- Developer: Digital Eclipse
- Publisher: Digital Eclipse
- Composer: Sean Bialo
- Series: Power Rangers
- Platforms: Nintendo Switch; PlayStation 4; PlayStation 5; Windows; Xbox One; Xbox Series X/S;
- Release: December 10, 2024
- Genre: Beat 'em up
- Modes: Single-player, multiplayer

= Mighty Morphin Power Rangers: Rita's Rewind =

2024 video game

Mighty Morphin Power Rangers: Rita's Rewind is a 2024 beat 'em up video game developed and published by Digital Eclipse as part of Hasbro's Retro Arcade initiative. The game follows the Power Rangers as they face off against a robotic reincarnation of their nemesis Rita Repulsa who has travelled back in time to team up with her past self.

Mighty Morphin Power Rangers: Rita's Rewind was released for PlayStation 4, PlayStation 5, Windows (via Steam), Xbox One, Xbox Series X/S, and Nintendo Switch on December 10, 2024.

==Gameplay==
Mighty Morphin Power Rangers: Rita's Rewind is an action-adventure side-scrolling video game with occasional on-rails segments. The gameplay features a mix of combat, puzzle-solving, and exploration across iconic locations from the franchise. Players can switch between different Rangers, each with unique abilities, to tackle challenges and enemies.

==Plot==
The Power Rangers face off against a robotic reincarnation of the Power Rangers' long-time nemesis, Rita Repulsa. Robo-Rita, who hails from the distant future, has conjured a portal to send herself back in time so she can finally vanquish the Power Rangers by forming an alliance with her original self. Working together, Robo-Rita and Rita Repulsa aim to rewind, rewrite, and remix the past in an attempt to stop the very formation of the Power Rangers; altering the course of history. It's up to the Rangers to counter this catastrophic chronological collaboration, all while dealing with the two Ritas and their assorted army of monstrous enemies from across the MMPR timeline.

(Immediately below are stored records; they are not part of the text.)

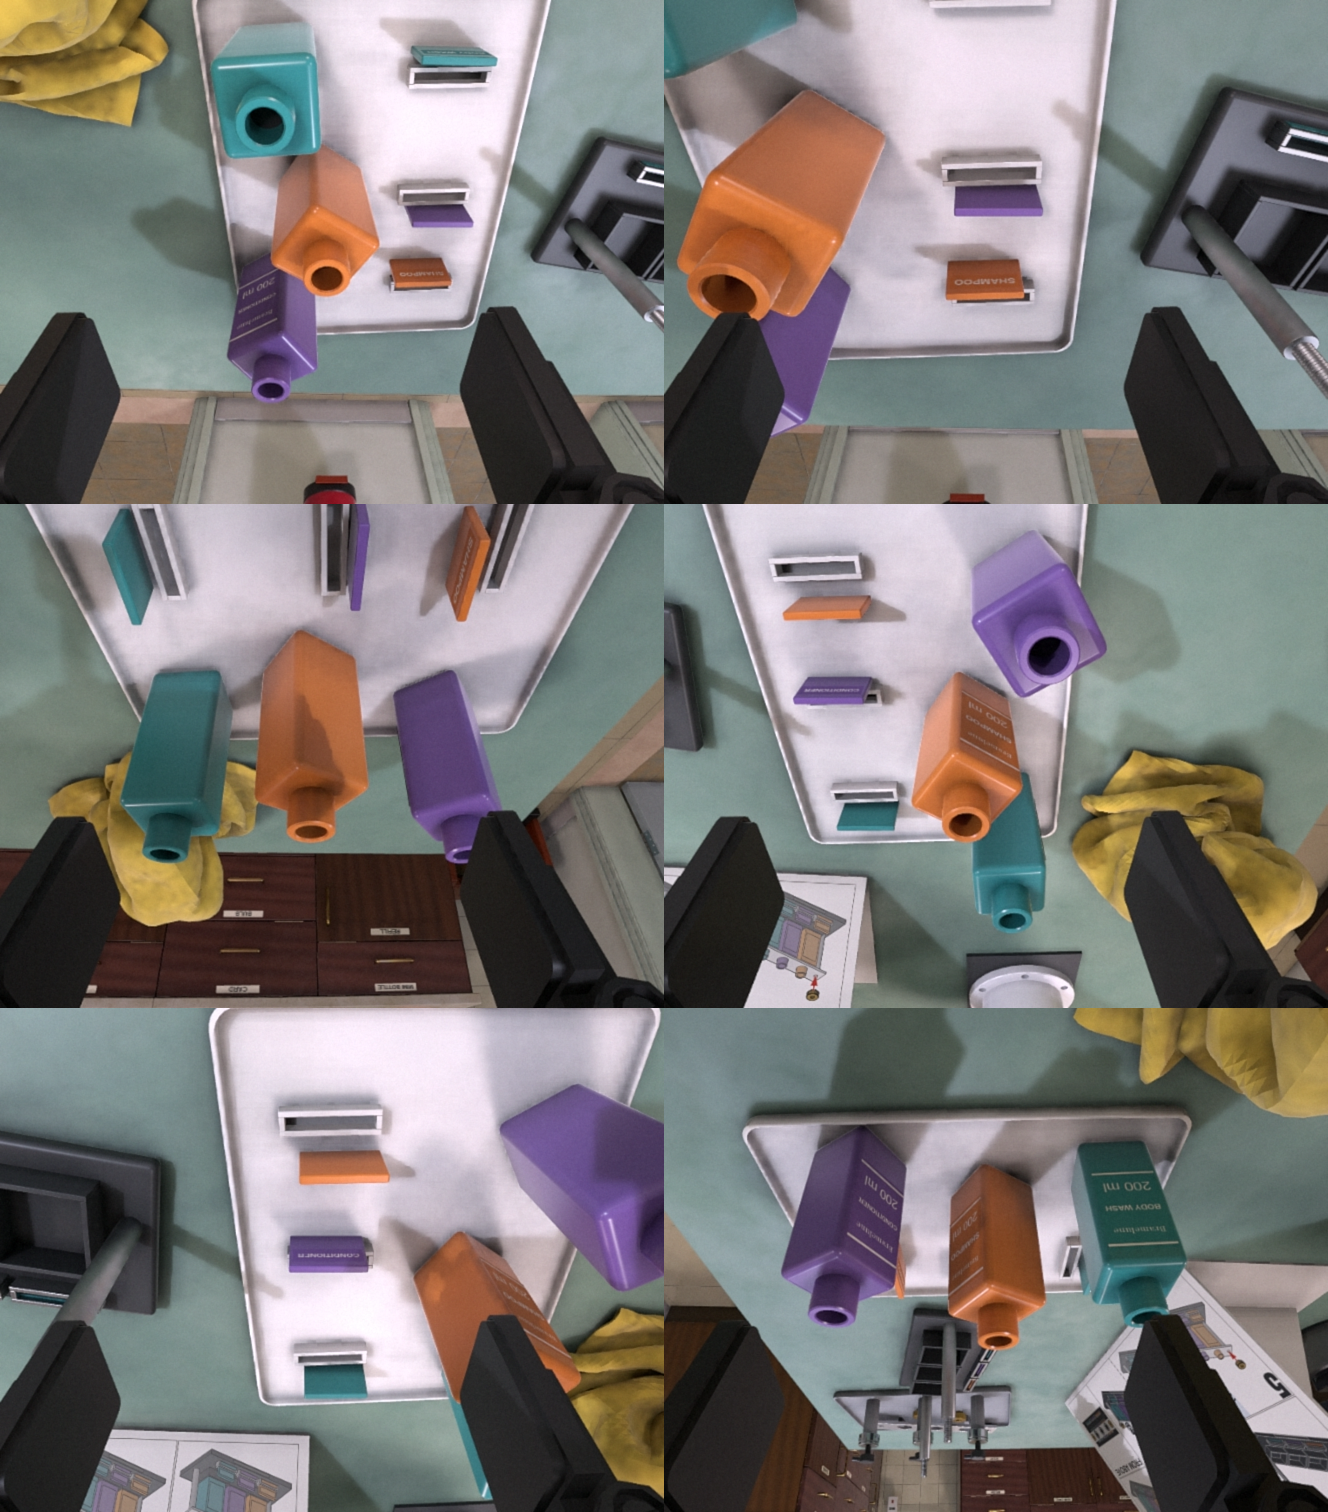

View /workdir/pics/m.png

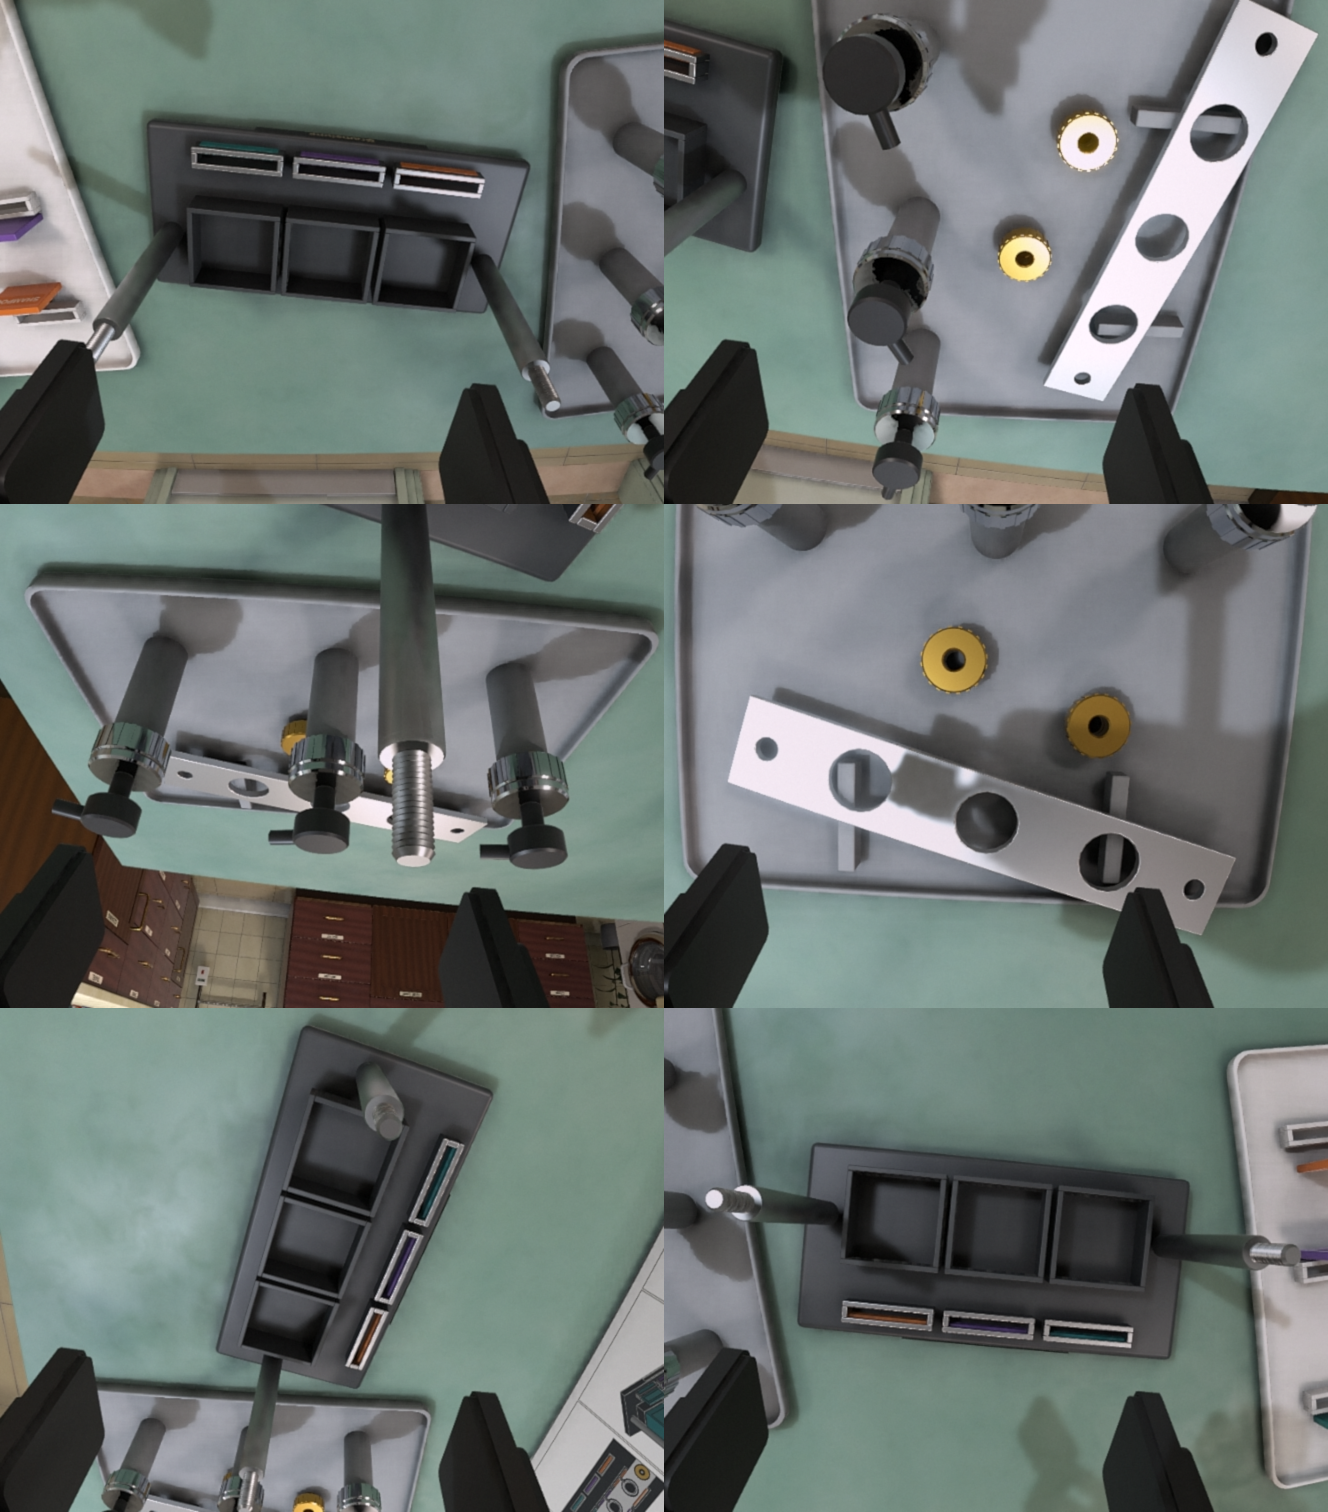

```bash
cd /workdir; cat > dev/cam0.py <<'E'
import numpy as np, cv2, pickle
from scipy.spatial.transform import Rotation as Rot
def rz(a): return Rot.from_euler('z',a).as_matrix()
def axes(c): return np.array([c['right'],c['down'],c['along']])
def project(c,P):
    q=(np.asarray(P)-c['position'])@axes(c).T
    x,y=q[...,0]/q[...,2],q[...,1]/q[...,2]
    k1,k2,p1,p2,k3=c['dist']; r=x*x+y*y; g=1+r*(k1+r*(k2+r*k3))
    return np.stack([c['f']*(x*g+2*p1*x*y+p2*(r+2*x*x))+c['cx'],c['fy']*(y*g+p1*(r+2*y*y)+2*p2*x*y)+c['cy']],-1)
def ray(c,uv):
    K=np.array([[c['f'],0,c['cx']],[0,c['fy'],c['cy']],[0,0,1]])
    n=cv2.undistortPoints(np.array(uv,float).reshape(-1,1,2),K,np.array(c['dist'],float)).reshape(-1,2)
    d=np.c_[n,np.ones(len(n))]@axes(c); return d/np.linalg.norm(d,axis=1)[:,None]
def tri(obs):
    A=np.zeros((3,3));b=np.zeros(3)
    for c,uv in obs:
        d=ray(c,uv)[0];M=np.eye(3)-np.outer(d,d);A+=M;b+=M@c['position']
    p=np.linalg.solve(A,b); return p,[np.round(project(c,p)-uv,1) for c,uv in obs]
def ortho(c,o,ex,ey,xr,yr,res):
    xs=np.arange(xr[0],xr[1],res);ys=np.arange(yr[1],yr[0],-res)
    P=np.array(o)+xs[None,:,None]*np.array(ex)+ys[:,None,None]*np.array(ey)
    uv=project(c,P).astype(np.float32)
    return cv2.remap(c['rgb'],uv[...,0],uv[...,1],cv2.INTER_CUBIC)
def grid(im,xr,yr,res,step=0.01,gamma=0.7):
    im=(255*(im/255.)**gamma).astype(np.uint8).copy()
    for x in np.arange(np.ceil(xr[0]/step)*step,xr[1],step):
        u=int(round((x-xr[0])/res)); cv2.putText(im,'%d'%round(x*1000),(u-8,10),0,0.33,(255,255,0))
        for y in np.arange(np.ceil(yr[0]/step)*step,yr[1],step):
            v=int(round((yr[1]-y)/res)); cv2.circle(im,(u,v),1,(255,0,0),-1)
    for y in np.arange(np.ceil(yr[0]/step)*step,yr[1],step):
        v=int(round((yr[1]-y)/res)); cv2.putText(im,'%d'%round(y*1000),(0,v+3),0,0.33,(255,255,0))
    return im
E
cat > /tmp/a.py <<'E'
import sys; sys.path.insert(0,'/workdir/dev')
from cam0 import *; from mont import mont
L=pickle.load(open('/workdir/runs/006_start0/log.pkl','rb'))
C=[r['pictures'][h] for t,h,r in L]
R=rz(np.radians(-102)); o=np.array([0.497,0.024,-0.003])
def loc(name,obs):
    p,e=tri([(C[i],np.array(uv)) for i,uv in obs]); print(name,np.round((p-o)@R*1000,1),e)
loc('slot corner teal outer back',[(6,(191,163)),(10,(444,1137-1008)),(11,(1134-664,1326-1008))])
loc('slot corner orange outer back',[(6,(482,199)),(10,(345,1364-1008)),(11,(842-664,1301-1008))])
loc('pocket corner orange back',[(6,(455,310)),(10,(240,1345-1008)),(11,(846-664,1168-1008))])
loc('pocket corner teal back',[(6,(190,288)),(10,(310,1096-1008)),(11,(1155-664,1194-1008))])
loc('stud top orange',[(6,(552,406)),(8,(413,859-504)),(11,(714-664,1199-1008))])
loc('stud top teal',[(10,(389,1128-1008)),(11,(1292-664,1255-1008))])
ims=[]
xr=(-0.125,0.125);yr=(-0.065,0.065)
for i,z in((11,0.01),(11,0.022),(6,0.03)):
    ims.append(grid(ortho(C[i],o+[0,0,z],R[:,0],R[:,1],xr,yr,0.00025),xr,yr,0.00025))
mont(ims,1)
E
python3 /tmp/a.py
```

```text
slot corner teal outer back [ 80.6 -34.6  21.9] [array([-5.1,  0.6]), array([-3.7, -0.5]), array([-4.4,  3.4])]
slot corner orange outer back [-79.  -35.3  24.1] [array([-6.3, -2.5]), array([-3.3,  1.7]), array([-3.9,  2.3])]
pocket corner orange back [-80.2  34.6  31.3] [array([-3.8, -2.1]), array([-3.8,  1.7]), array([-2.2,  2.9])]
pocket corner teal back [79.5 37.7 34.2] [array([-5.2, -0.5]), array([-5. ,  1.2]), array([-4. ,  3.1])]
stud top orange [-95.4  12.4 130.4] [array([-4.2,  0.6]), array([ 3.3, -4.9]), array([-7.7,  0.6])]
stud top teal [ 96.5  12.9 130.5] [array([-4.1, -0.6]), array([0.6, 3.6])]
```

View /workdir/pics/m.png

==Development and promotion==
Mighty Morphin Power Rangers was first shown during Summer Game Fest 2024 with a gameplay trailer.

==Release==
Mighty Morphin Power Rangers: Rita's Rewind released for PlayStation 4, PlayStation 5, Windows (via Steam), Xbox One, Xbox Series X/S and Nintendo Switch on December 10, 2024.

On January 29, 2025, Digital Eclipse's owner Atari announced that they would co-publish and distribute a physical version of the game for the PlayStation 5 and Nintendo Switch on May 30, 2025.